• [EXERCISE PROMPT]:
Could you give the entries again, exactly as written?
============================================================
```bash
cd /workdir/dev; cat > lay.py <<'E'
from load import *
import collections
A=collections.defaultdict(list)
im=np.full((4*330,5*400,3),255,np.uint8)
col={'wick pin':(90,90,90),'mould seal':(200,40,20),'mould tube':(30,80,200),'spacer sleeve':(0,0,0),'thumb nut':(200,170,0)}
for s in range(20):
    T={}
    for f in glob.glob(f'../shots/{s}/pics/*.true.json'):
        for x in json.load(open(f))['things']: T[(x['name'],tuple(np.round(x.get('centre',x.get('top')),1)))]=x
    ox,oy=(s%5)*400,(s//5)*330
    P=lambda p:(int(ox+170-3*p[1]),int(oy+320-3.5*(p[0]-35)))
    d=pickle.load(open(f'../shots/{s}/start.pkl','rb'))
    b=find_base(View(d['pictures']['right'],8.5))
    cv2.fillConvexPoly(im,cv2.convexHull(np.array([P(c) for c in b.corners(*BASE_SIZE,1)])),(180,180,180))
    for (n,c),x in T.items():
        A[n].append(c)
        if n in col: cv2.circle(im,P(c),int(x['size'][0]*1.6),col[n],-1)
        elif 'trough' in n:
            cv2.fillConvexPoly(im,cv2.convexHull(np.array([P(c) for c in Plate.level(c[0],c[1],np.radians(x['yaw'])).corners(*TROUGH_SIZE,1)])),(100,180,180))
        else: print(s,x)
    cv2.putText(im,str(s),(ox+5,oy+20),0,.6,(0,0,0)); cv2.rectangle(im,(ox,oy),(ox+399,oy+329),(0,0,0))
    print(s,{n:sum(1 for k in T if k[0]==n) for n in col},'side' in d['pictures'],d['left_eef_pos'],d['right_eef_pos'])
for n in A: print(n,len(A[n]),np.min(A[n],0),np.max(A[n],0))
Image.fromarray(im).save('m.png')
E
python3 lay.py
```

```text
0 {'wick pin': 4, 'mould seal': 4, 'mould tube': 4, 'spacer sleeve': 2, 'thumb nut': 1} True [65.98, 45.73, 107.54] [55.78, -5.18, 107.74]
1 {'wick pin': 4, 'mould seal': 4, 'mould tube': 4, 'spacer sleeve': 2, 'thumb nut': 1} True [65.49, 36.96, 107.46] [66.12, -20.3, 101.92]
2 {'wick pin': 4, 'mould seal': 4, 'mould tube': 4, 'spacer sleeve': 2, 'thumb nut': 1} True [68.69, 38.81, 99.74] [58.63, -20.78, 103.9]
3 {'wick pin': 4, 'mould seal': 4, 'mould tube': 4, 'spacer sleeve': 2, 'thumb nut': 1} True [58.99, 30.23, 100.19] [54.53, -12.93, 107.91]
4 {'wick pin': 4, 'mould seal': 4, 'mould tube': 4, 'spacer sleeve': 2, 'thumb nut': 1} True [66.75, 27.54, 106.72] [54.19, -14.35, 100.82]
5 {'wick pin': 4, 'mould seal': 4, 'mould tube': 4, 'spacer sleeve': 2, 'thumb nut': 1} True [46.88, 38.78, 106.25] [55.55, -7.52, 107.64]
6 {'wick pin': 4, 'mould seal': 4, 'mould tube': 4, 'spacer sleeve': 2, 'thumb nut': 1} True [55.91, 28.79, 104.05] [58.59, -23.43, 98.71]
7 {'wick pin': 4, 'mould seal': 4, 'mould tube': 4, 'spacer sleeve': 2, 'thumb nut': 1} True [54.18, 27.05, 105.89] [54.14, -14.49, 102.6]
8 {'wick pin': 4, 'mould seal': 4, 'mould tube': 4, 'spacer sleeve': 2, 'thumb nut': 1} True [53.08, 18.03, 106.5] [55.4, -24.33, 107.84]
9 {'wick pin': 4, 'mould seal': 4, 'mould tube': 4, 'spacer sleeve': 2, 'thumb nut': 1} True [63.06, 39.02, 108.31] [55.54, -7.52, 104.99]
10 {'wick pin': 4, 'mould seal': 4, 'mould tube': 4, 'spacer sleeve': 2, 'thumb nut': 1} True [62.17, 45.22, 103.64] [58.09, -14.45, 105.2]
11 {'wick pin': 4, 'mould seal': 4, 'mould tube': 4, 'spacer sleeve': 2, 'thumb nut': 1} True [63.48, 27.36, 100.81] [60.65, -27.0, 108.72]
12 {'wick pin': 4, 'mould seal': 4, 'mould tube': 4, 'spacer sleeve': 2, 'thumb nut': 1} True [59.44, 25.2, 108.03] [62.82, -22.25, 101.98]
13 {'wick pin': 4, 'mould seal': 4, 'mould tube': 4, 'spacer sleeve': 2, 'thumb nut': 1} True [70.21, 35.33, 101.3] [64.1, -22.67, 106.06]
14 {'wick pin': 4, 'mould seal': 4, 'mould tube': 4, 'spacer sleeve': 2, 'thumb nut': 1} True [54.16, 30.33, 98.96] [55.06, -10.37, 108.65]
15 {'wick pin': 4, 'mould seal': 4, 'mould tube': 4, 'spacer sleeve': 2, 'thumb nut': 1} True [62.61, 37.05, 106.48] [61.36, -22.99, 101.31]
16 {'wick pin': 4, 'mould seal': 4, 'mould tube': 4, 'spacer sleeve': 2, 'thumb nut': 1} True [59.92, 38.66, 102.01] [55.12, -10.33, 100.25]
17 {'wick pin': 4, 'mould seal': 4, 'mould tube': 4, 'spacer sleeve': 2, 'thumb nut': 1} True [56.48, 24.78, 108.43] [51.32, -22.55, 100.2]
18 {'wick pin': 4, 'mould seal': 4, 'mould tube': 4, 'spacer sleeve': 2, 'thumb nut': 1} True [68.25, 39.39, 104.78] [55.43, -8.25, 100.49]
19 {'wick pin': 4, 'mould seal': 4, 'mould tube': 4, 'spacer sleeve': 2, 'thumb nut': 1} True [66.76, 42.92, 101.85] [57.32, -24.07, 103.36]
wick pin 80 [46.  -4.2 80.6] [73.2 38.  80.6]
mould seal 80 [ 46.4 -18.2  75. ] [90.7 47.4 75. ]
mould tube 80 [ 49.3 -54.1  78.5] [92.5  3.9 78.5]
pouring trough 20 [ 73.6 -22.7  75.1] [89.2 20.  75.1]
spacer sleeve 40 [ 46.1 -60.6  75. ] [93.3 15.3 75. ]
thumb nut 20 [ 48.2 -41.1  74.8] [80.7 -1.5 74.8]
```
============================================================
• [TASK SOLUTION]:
```bash
cd /workdir/dev; cat > lay.py <<'E'
from load import *
import collections
A=collections.defaultdict(list)
im=np.full((4*330,5*400,3),255,np.uint8)
col={'wick pin':(90,90,90),'mould seal':(200,40,20),'mould tube':(30,80,200),'spacer sleeve':(0,0,0),'thumb nut':(200,170,0)}
for s in range(20):
    T={}
    for f in glob.glob(f'../shots/{s}/pics/*.true.json'):
        for x in json.load(open(f))['things']: T[(x['name'],tuple(np.round(x.get('centre',x.get('top')),1)))]=x
    ox,oy=(s%5)*400,(s//5)*330
    P=lambda p:(int(ox+170-3*p[1]),int(oy+320-3.5*(p[0]-35)))
    d=pickle.load(open(f'../shots/{s}/start.pkl','rb'))
    b=find_base(View(d['pictures']['right'],8.5))
    cv2.fillConvexPoly(im,cv2.convexHull(np.array([P(c) for c in b.corners(*BASE_SIZE,1)])),(180,180,180))
    for (n,c),x in T.items():
        A[n].append(c)
        if n in col: cv2.circle(im,P(c),int(x['size'][0]*1.6),col[n],-1)
        elif 'trough' in n:
            cv2.fillConvexPoly(im,cv2.convexHull(np.array([P(c) for c in Plate.level(c[0],c[1],np.radians(x['yaw'])).corners(*TROUGH_SIZE,1)])),(100,180,180))
        else: print(s,x)
    cv2.putText(im,str(s),(ox+5,oy+20),0,.6,(0,0,0)); cv2.rectangle(im,(ox,oy),(ox+399,oy+329),(0,0,0))
    print(s,{n:sum(1 for k in T if k[0]==n) for n in col},'side' in d['pictures'],d['left_eef_pos'],d['right_eef_pos'])
for n in A: print(n,len(A[n]),np.min(A[n],0),np.max(A[n],0))
Image.fromarray(im).save('m.png')
E
python3 lay.py
```

```text
0 {'wick pin': 4, 'mould seal': 4, 'mould tube': 4, 'spacer sleeve': 2, 'thumb nut': 1} True [65.98, 45.73, 107.54] [55.78, -5.18, 107.74]
1 {'wick pin': 4, 'mould seal': 4, 'mould tube': 4, 'spacer sleeve': 2, 'thumb nut': 1} True [65.49, 36.96, 107.46] [66.12, -20.3, 101.92]
2 {'wick pin': 4, 'mould seal': 4, 'mould tube': 4, 'spacer sleeve': 2, 'thumb nut': 1} True [68.69, 38.81, 99.74] [58.63, -20.78, 103.9]
3 {'wick pin': 4, 'mould seal': 4, 'mould tube': 4, 'spacer sleeve': 2, 'thumb nut': 1} True [58.99, 30.23, 100.19] [54.53, -12.93, 107.91]
4 {'wick pin': 4, 'mould seal': 4, 'mould tube': 4, 'spacer sleeve': 2, 'thumb nut': 1} True [66.75, 27.54, 106.72] [54.19, -14.35, 100.82]
5 {'wick pin': 4, 'mould seal': 4, 'mould tube': 4, 'spacer sleeve': 2, 'thumb nut': 1} True [46.88, 38.78, 106.25] [55.55, -7.52, 107.64]
6 {'wick pin': 4, 'mould seal': 4, 'mould tube': 4, 'spacer sleeve': 2, 'thumb nut': 1} True [55.91, 28.79, 104.05] [58.59, -23.43, 98.71]
7 {'wick pin': 4, 'mould seal': 4, 'mould tube': 4, 'spacer sleeve': 2, 'thumb nut': 1} True [54.18, 27.05, 105.89] [54.14, -14.49, 102.6]
8 {'wick pin': 4, 'mould seal': 4, 'mould tube': 4, 'spacer sleeve': 2, 'thumb nut': 1} True [53.08, 18.03, 106.5] [55.4, -24.33, 107.84]
9 {'wick pin': 4, 'mould seal': 4, 'mould tube': 4, 'spacer sleeve': 2, 'thumb nut': 1} True [63.06, 39.02, 108.31] [55.54, -7.52, 104.99]
10 {'wick pin': 4, 'mould seal': 4, 'mould tube': 4, 'spacer sleeve': 2, 'thumb nut': 1} True [62.17, 45.22, 103.64] [58.09, -14.45, 105.2]
11 {'wick pin': 4, 'mould seal': 4, 'mould tube': 4, 'spacer sleeve': 2, 'thumb nut': 1} True [63.48, 27.36, 100.81] [60.65, -27.0, 108.72]
12 {'wick pin': 4, 'mould seal': 4, 'mould tube': 4, 'spacer sleeve': 2, 'thumb nut': 1} True [59.44, 25.2, 108.03] [62.82, -22.25, 101.98]
13 {'wick pin': 4, 'mould seal': 4, 'mould tube': 4, 'spacer sleeve': 2, 'thumb nut': 1} True [70.21, 35.33, 101.3] [64.1, -22.67, 106.06]
14 {'wick pin': 4, 'mould seal': 4, 'mould tube': 4, 'spacer sleeve': 2, 'thumb nut': 1} True [54.16, 30.33, 98.96] [55.06, -10.37, 108.65]
15 {'wick pin': 4, 'mould seal': 4, 'mould tube': 4, 'spacer sleeve': 2, 'thumb nut': 1} True [62.61, 37.05, 106.48] [61.36, -22.99, 101.31]
16 {'wick pin': 4, 'mould seal': 4, 'mould tube': 4, 'spacer sleeve': 2, 'thumb nut': 1} True [59.92, 38.66, 102.01] [55.12, -10.33, 100.25]
17 {'wick pin': 4, 'mould seal': 4, 'mould tube': 4, 'spacer sleeve': 2, 'thumb nut': 1} True [56.48, 24.78, 108.43] [51.32, -22.55, 100.2]
18 {'wick pin': 4, 'mould seal': 4, 'mould tube': 4, 'spacer sleeve': 2, 'thumb nut': 1} True [68.25, 39.39, 104.78] [55.43, -8.25, 100.49]
19 {'wick pin': 4, 'mould seal': 4, 'mould tube': 4, 'spacer sleeve': 2, 'thumb nut': 1} True [66.76, 42.92, 101.85] [57.32, -24.07, 103.36]
wick pin 80 [46.  -4.2 80.6] [73.2 38.  80.6]
mould seal 80 [ 46.4 -18.2  75. ] [90.7 47.4 75. ]
mould tube 80 [ 49.3 -54.1  78.5] [92.5  3.9 78.5]
pouring trough 20 [ 73.6 -22.7  75.1] [89.2 20.  75.1]
spacer sleeve 40 [ 46.1 -60.6  75. ] [93.3 15.3 75. ]
thumb nut 20 [ 48.2 -41.1  74.8] [80.7 -1.5 74.8]
```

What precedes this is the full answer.